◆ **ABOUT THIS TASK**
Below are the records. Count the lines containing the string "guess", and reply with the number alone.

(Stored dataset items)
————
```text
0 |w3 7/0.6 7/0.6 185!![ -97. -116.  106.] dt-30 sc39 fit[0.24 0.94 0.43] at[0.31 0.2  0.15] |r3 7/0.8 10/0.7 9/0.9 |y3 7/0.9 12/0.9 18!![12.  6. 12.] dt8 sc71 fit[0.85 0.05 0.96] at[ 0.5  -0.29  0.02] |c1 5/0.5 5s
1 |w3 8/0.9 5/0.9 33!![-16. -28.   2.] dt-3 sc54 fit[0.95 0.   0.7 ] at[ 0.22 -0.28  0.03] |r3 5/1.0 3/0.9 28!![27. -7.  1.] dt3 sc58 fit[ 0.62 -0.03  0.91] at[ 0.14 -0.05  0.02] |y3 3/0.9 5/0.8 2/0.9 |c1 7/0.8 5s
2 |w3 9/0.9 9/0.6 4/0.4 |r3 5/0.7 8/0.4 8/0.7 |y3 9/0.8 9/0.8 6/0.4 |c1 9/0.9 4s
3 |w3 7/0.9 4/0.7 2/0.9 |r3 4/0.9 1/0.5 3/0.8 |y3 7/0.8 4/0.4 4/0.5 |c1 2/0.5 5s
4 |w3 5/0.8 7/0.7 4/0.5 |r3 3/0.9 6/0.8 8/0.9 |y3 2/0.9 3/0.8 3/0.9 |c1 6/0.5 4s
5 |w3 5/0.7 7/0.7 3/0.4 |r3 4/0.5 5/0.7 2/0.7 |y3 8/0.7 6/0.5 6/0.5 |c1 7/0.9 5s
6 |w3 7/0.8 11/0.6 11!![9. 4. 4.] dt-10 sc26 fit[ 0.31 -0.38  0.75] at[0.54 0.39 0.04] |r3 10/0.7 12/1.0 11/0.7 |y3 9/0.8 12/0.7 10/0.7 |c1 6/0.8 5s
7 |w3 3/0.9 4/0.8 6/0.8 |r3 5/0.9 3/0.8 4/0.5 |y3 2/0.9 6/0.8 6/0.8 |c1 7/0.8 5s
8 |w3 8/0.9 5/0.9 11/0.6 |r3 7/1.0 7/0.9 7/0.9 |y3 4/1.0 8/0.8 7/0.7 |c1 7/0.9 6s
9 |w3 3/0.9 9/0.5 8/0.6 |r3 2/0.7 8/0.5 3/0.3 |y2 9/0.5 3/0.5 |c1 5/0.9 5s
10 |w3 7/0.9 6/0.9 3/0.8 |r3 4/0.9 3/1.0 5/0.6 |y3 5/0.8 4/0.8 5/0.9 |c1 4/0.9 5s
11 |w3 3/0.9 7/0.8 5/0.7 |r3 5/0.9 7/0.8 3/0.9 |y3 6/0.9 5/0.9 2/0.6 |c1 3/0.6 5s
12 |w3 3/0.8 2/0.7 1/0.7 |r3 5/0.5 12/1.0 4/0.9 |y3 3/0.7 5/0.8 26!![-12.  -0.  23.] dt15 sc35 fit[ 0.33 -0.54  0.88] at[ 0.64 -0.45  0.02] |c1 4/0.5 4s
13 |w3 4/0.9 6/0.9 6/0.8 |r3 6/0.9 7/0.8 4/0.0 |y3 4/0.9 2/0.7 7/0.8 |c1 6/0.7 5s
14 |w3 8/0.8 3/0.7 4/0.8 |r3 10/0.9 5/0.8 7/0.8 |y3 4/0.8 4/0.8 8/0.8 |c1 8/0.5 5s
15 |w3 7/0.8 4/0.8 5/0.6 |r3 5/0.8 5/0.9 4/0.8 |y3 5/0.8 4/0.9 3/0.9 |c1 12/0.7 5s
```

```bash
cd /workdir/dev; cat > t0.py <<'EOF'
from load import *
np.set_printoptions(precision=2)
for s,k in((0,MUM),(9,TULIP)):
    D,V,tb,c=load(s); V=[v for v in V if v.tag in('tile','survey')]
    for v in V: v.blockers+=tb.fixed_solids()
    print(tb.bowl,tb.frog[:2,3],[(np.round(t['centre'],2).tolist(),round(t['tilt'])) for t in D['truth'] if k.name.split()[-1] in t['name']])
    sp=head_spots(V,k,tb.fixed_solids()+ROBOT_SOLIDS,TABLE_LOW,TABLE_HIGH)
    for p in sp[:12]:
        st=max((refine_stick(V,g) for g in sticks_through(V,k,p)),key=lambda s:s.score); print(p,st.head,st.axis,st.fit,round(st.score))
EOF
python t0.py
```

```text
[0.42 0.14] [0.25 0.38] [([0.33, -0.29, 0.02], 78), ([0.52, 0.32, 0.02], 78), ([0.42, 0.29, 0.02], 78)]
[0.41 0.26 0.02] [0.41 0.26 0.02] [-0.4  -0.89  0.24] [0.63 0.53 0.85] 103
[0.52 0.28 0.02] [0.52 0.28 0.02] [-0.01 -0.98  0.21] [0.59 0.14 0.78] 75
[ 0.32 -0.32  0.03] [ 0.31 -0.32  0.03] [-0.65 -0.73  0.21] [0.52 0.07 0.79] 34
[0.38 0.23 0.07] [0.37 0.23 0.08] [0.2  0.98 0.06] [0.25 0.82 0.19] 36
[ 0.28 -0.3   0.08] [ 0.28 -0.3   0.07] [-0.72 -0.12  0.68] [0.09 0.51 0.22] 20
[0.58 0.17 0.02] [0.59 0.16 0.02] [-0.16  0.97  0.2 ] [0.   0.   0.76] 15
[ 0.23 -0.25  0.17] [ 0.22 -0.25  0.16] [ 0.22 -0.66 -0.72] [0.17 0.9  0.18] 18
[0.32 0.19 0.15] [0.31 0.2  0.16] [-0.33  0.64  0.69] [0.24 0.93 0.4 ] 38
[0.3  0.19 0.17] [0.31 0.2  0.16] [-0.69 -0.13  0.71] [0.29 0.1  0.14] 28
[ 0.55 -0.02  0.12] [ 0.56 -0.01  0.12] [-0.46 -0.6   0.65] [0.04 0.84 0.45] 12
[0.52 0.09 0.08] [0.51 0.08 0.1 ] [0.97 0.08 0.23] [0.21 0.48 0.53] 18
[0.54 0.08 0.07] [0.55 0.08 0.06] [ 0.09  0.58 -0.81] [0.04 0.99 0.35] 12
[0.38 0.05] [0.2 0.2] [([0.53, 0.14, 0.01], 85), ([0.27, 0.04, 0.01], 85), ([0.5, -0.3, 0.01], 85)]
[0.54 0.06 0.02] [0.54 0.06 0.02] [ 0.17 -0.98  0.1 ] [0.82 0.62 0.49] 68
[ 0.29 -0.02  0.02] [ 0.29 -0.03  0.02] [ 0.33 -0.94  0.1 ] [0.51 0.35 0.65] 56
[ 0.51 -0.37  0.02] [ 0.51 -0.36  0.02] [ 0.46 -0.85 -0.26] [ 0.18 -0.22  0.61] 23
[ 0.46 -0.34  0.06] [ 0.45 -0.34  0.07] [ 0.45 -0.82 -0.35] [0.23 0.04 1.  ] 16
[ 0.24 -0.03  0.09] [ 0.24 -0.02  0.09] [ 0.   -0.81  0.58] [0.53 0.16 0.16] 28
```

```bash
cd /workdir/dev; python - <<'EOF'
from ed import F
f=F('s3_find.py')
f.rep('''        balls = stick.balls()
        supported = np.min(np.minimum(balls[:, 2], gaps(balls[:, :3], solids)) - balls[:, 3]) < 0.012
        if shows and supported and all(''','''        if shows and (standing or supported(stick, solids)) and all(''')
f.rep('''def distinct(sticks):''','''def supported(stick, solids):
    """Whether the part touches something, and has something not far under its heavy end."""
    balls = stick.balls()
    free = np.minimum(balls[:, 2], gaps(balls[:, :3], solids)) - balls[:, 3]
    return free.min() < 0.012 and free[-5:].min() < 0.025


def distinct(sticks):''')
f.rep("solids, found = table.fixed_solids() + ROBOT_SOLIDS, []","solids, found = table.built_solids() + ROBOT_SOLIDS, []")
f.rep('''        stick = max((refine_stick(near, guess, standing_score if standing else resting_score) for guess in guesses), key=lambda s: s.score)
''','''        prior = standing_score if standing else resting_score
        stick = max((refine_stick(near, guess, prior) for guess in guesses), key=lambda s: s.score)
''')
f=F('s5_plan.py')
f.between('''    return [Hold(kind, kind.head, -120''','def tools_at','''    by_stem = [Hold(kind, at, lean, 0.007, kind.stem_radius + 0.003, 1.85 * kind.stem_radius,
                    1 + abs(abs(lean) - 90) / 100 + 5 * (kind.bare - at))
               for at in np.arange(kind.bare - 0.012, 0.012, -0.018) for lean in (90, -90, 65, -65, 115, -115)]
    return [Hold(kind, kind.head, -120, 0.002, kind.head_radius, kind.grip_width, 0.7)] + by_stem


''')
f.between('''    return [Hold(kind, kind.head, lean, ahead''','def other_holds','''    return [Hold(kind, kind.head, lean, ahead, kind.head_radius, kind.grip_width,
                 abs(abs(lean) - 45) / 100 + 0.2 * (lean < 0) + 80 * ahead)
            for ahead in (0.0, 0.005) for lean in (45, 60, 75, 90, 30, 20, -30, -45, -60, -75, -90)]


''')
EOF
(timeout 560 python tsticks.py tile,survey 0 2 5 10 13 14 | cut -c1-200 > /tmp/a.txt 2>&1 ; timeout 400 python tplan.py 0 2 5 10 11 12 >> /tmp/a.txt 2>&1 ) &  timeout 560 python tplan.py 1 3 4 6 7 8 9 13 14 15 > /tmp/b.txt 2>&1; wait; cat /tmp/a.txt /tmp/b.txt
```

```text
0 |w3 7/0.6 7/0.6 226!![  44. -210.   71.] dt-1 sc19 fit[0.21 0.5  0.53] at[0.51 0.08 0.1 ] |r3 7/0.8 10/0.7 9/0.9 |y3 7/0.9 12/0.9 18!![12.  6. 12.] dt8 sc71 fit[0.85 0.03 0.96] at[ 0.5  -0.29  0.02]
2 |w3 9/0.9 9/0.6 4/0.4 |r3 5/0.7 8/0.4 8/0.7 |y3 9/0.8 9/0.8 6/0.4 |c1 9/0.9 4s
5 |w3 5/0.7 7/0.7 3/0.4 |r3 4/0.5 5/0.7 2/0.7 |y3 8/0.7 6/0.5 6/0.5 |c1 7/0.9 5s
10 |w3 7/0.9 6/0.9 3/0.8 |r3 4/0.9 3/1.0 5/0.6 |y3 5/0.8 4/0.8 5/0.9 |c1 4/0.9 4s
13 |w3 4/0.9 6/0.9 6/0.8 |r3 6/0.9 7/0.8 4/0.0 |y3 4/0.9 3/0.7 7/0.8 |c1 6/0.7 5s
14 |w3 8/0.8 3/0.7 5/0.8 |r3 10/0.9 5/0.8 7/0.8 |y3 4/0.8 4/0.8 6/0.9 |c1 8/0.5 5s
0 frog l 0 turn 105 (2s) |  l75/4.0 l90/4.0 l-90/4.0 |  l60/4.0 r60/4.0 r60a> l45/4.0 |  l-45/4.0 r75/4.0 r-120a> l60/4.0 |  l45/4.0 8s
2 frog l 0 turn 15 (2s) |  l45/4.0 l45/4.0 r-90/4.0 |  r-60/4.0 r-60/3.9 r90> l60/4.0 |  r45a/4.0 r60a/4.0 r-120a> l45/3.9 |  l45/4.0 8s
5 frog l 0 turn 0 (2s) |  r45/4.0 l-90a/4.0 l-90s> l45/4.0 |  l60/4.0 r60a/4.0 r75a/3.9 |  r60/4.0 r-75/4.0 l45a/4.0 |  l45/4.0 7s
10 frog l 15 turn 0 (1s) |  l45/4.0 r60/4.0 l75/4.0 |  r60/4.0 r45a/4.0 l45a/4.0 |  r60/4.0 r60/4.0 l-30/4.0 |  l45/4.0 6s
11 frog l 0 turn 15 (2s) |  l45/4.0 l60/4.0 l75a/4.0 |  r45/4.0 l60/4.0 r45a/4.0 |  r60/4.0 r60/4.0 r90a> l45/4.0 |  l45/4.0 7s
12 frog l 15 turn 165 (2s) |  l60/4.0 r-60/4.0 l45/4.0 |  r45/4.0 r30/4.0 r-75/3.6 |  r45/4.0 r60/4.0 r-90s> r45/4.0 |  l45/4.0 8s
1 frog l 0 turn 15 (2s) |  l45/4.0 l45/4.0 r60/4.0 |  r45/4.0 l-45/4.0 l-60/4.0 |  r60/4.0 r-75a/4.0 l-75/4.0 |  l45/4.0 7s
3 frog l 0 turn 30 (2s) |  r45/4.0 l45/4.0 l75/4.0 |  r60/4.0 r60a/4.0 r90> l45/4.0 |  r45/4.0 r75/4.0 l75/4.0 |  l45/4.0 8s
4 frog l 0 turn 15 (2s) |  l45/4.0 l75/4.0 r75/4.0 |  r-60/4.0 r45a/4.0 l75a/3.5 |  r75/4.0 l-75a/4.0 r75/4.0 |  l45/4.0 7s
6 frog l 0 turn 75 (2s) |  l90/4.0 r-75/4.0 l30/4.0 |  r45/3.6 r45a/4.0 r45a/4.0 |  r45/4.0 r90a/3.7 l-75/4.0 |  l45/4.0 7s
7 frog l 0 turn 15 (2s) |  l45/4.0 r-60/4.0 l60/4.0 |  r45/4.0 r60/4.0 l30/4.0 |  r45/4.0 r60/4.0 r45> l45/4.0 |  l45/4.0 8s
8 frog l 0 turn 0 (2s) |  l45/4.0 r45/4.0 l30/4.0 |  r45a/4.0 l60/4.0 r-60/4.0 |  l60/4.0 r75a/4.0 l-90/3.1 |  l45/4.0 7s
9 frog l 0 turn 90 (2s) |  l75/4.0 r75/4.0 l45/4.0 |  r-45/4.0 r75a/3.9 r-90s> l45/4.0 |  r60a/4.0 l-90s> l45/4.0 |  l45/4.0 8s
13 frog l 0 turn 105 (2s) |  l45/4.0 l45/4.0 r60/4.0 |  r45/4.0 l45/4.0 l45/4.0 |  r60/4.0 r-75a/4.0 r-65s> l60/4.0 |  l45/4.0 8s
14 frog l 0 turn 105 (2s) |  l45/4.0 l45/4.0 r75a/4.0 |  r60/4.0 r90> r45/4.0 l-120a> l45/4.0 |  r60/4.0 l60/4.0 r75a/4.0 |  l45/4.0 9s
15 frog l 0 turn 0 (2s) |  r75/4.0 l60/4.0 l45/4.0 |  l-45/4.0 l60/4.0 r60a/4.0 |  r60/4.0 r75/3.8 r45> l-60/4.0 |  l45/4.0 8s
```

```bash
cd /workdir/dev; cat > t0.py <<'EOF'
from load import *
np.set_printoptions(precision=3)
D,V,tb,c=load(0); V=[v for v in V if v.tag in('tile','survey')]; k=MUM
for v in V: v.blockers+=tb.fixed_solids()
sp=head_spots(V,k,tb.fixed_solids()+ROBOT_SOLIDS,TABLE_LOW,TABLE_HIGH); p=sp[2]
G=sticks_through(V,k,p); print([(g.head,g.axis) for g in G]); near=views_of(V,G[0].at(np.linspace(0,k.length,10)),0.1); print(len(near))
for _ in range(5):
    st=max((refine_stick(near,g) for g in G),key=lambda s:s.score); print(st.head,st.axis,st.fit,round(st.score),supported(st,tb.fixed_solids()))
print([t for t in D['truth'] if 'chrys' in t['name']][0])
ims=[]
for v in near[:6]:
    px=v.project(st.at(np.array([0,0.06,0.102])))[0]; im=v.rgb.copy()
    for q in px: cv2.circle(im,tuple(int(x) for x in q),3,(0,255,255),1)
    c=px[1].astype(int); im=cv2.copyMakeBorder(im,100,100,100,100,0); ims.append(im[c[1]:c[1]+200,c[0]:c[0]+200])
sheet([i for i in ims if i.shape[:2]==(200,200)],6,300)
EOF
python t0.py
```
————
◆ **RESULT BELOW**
2